Abortion activists in the state said they are hopeful that the legislation will pass, The Narragansett Times reports.

“We’re optimistic,” said Jordan Hevenor, co-director of The Womxn Project. “We feel really good about the momentum and energy surrounding the legislation this year.”

Pro-abortion Democrats control both state houses, and Gov. Gina Raimondo supports it. Lawmakers have indicated that the legislation is a priority, because they are afraid the new conservative U.S. Supreme Court could overturn Roe v. Wade in the near future. 

Sponsors include Kathleen Fogarty (Dist. 35, South Kingstown), Teresa Tanzi (Dist. 34, South Kingstown, Narragansett) and Carol Hagan McEntee (Dist. 33, South Kingstown, Narragansett), and senators Susan Sosnowski (Dist. 37, South Kingstown, New Shoreham) and Bridget Valverde (Dist. 35, East Greenwich, North Kingstown, South Kingstown, Narragansett), according to the report.

The Providence Journal reports there are two competing pro-abortion bills in the Rhode Island House. State Rep.

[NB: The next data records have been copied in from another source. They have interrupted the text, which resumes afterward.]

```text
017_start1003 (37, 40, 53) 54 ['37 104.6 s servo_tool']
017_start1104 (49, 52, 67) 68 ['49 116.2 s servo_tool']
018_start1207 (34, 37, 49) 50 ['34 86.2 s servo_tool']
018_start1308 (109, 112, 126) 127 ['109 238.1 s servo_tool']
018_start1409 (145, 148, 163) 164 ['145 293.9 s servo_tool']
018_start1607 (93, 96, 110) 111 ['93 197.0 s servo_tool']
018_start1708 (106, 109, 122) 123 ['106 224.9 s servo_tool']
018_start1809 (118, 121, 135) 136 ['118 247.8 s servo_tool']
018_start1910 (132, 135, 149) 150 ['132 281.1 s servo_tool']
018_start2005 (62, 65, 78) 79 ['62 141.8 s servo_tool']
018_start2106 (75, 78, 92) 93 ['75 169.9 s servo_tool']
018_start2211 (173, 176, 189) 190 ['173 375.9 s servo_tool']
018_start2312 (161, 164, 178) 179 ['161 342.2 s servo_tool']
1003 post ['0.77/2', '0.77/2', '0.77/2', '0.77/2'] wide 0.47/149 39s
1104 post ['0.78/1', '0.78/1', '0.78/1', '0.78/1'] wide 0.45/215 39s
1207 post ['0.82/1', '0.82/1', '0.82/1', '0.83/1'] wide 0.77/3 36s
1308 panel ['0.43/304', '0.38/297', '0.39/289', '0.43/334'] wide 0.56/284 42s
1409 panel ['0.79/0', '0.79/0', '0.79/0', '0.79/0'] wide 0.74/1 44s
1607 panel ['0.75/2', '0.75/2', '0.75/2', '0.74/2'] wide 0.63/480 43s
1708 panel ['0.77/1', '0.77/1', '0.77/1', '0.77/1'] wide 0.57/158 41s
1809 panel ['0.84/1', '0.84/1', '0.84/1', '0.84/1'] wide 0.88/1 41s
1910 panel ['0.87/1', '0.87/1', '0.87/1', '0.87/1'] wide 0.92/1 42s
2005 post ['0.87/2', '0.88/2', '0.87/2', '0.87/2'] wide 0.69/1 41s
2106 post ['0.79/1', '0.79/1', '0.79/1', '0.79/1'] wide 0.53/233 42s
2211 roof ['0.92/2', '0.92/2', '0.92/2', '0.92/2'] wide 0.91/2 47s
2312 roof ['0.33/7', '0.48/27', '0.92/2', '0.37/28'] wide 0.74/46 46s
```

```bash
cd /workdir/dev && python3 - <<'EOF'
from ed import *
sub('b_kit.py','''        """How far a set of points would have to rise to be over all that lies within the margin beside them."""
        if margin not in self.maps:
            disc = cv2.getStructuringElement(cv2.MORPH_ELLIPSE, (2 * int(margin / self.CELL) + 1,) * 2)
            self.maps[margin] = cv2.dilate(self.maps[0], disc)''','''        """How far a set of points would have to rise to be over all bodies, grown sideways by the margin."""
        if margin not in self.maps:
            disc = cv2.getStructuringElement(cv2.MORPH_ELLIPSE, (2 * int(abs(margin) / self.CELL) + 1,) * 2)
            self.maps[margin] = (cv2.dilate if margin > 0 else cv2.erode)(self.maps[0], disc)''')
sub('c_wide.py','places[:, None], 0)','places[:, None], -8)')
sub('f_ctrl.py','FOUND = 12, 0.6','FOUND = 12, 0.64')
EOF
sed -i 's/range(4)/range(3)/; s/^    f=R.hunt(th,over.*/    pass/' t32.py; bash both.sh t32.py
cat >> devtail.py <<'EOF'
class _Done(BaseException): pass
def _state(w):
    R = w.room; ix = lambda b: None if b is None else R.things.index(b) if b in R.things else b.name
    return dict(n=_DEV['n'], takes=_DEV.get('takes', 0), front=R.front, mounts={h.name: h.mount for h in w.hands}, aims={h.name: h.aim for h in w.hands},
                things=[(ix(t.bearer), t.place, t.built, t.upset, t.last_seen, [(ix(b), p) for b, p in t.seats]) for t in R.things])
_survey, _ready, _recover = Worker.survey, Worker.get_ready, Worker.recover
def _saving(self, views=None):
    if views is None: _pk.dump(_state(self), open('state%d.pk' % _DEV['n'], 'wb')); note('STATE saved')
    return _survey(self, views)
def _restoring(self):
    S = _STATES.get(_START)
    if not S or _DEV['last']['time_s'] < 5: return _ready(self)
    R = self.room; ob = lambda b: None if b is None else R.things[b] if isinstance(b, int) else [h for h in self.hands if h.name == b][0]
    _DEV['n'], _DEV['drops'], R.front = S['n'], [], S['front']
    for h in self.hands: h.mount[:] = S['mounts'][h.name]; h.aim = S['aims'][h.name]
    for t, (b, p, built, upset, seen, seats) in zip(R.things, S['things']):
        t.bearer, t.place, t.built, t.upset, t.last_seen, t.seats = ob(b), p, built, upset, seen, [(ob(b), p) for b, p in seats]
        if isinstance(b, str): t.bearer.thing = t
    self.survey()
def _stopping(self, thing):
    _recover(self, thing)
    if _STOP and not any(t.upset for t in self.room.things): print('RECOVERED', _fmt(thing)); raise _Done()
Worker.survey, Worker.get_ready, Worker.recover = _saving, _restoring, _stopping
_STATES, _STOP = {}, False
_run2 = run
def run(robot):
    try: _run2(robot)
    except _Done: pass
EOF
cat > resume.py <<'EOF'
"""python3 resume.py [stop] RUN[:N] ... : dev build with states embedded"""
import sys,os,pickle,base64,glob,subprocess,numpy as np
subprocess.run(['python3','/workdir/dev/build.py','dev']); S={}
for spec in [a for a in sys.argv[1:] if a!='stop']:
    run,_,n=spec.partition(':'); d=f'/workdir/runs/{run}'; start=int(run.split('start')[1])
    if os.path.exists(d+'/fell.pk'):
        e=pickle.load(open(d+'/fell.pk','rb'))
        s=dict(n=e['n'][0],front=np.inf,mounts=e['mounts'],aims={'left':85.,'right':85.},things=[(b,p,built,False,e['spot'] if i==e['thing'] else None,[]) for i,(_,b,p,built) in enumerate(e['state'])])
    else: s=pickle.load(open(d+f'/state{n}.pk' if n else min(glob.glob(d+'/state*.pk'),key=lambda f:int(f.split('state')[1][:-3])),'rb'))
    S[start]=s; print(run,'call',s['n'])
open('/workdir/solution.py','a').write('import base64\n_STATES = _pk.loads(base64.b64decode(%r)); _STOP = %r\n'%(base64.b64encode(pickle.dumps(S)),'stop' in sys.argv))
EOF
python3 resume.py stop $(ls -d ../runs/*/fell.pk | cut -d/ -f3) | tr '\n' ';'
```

Edith Ajello’s bill is the more radically pro-abortion of the two. It also is the one that Planned Parenthood and the American Civil Liberties Union support.

Both bills appear to allow restrictions for late-term abortions, but they add a broad “health” exception for abortions after viability. The exception would allow women to abort unborn babies up to nine months of pregnancy for basically any “health” reason, including “age, economic, social and emotional factors,” a definition given by the U.S. Supreme Court in the case Doe v. Bolton. Ajello’s bill also would allow partial-birth abortions.

Here’s more from the report:

The other, sponsored by the new House labor chairwoman, Anastasia Williams (and four other Mattiello backers), is the more likely of the two to pass in some fashion.

The Williams bill covers some of the same ground, prohibiting the state or “any of its agencies” from interfering with a woman’s decision to terminate a pregnancy “prior to fetal viability,” or “after fetal viability when necessary to preserve the health or life” of the mother.

In the lead-up to the rally, the coalition backing Ajello’s bill distributed the reasons the ACLU of Rhode Island says Williams’ bill [H5125] “falls short.”

The ACLU said the Ajello version [H5127] has two main goals: to codify the Roe v. Wade protections and repeal all state statutes that have been deemed unconstitutional but remain on the books.

The Williams bill does not do that, the ACLU said. It instead preserves “two anti-choice measures previously recognized as unconstitutional,” including a “willful killing of unborn quick child” law and a “Partial Birth Abortion Act.”

While both bills would be bad for Rhode Island women and children, Ajello’s bill would be the worst, stripping away even minor, common-sense regulations – ones that a strong majority of Americans support.